Posted inTime In 2019

Color of Night review

Madison Smartt Bell’s new book

Madison Smartt Bell

2/5
Vintage

Five years after September 11, a number of novels began appearing on bookshelves directly addressing the tragedy. And depending on how you felt about them, they struck you as either fascinating aftermath time capsules or drippy, unripened emotional outbursts.

Ten years removed from the tragedy, Bell – best known for his sociopolitical novel trilogy about Haiti – gives us The Color of Night, a 9/11 novel in which the towers collapse in distant, pixellated rubble, as seen on TV from Las Vegas. Protagonist Mae is a blackjack dealer living in a trailer park in the desert who, while watching the attack on TV, spots her former friend Laurel, ‘kneeling on the sidewalk, her head thrown back, her hands stretched out with the fingers crooked, as weapons or in praise.’ She tapes footage of the wreckage and watches Laurel over and over.

As she reveals to us through a fastidiously lunatic monologue, Mae was a devotee of Charles Manson in the ’60s.

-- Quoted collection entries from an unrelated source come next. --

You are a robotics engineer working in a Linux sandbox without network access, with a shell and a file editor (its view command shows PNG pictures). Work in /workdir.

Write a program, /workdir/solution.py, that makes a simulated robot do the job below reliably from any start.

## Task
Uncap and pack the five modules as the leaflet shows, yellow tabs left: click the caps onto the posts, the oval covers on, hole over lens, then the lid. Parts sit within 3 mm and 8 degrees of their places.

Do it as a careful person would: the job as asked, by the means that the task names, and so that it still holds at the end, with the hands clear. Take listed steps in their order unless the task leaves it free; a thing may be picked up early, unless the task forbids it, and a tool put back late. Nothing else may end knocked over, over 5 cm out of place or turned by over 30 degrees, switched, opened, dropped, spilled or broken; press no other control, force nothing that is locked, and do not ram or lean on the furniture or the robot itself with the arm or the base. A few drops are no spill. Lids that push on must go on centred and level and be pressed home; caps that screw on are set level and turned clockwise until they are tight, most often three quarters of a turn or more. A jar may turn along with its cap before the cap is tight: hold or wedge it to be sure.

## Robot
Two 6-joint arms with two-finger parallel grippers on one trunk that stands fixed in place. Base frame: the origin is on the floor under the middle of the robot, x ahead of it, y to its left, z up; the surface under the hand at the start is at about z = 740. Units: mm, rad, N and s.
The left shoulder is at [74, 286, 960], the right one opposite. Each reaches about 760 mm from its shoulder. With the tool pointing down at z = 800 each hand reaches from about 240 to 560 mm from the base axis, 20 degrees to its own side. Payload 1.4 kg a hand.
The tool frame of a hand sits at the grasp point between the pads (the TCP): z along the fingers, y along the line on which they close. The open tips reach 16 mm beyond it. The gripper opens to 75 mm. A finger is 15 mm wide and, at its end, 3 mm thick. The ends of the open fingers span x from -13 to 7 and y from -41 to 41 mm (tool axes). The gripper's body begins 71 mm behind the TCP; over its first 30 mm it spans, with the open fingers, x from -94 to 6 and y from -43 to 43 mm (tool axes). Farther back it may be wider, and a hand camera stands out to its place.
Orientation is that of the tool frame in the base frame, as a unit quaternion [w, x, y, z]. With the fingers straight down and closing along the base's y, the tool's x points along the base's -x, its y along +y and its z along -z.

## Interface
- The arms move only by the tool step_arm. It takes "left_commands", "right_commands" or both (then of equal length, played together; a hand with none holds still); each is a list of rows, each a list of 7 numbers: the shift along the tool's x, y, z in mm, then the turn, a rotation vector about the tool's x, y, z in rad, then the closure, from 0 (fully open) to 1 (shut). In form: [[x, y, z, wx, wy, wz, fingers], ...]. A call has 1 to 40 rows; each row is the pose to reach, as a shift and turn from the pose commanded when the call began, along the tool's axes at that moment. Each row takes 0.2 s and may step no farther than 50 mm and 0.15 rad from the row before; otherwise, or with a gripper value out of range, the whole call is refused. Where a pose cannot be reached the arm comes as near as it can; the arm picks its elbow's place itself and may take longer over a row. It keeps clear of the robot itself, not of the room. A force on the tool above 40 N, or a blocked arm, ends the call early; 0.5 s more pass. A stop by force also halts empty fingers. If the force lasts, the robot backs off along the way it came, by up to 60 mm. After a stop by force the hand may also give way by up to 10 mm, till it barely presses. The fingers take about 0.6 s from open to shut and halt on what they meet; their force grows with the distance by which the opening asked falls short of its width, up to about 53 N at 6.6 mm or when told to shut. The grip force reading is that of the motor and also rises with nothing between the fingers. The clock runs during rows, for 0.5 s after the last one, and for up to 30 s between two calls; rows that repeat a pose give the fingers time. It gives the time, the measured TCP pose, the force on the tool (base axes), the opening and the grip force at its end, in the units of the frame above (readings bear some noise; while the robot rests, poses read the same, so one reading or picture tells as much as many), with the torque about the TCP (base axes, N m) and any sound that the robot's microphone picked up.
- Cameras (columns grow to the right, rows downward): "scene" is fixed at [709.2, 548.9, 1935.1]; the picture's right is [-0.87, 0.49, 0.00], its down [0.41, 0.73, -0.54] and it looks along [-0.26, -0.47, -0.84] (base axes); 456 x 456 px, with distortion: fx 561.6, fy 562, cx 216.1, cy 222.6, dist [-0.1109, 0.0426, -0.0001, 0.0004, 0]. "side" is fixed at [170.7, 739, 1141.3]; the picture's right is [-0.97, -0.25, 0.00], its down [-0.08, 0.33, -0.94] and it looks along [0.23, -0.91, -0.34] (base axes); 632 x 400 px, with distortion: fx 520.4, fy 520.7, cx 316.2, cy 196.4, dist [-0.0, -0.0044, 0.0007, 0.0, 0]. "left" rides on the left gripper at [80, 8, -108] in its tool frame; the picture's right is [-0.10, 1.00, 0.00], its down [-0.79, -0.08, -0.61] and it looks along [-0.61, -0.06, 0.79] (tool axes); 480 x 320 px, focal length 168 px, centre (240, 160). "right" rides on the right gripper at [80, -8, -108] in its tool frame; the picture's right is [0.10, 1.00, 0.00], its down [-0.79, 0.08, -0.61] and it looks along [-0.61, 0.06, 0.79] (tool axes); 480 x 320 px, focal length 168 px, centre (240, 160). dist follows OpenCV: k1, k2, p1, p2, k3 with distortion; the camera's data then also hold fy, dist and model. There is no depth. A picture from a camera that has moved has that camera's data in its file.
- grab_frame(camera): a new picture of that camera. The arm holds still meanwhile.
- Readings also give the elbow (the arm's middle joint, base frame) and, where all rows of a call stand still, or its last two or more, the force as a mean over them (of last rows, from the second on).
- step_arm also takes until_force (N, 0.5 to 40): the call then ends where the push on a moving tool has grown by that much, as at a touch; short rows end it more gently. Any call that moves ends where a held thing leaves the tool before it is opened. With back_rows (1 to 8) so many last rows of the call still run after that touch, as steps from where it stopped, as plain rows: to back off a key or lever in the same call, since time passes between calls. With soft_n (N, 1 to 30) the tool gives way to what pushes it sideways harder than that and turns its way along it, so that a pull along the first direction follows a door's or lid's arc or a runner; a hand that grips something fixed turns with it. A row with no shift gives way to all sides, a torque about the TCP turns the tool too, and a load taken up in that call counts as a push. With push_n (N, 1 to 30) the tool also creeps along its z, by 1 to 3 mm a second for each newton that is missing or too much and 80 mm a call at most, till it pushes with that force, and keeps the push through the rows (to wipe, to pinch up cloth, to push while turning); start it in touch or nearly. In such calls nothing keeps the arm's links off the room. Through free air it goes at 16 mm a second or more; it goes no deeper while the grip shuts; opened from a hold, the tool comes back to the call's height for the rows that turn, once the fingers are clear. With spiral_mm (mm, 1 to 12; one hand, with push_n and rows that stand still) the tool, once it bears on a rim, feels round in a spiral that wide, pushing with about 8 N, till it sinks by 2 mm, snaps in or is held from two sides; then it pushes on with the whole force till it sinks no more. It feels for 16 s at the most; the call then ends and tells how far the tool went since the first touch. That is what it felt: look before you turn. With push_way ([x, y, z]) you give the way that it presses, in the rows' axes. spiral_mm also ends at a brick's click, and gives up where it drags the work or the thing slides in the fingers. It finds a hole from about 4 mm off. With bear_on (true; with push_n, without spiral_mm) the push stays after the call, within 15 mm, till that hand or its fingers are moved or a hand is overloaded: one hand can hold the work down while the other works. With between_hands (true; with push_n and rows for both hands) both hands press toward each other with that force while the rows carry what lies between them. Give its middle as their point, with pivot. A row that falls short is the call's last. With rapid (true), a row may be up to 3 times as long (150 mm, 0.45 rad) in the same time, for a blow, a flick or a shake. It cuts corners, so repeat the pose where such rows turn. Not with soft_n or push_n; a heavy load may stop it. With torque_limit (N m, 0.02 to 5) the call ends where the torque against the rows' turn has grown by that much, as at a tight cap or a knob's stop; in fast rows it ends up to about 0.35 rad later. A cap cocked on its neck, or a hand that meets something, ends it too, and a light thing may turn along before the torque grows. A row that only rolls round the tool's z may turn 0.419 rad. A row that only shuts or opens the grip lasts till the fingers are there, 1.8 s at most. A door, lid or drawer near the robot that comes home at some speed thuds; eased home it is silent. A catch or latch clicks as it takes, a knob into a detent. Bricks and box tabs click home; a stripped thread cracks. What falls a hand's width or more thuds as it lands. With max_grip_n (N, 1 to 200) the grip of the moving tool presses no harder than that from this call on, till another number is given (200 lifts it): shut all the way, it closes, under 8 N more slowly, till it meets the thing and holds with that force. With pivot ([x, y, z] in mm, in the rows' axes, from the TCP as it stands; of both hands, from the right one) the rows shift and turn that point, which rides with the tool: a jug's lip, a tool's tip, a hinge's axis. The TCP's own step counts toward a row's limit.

And Mae’s own history as a victim of abuse soon comes out. Mae’s separation from the tragedy is mirrored in her psychic remove; she sees the ‘mortals’ leaping from the towers as little more than ‘gnatlike specks’. In this way, the novel separates itself from that early crop of September 11 novels. Gone is the mawkish emotion. Mae’s psychic and physical distance from the tragedy leaves her as little more than an avatar for suffering, or some sort of golem created by the media’s fascination with emotional pain. As an intellectual exercise it’s interesting, but as a novel it forces the reader to ape Mae’s apathy.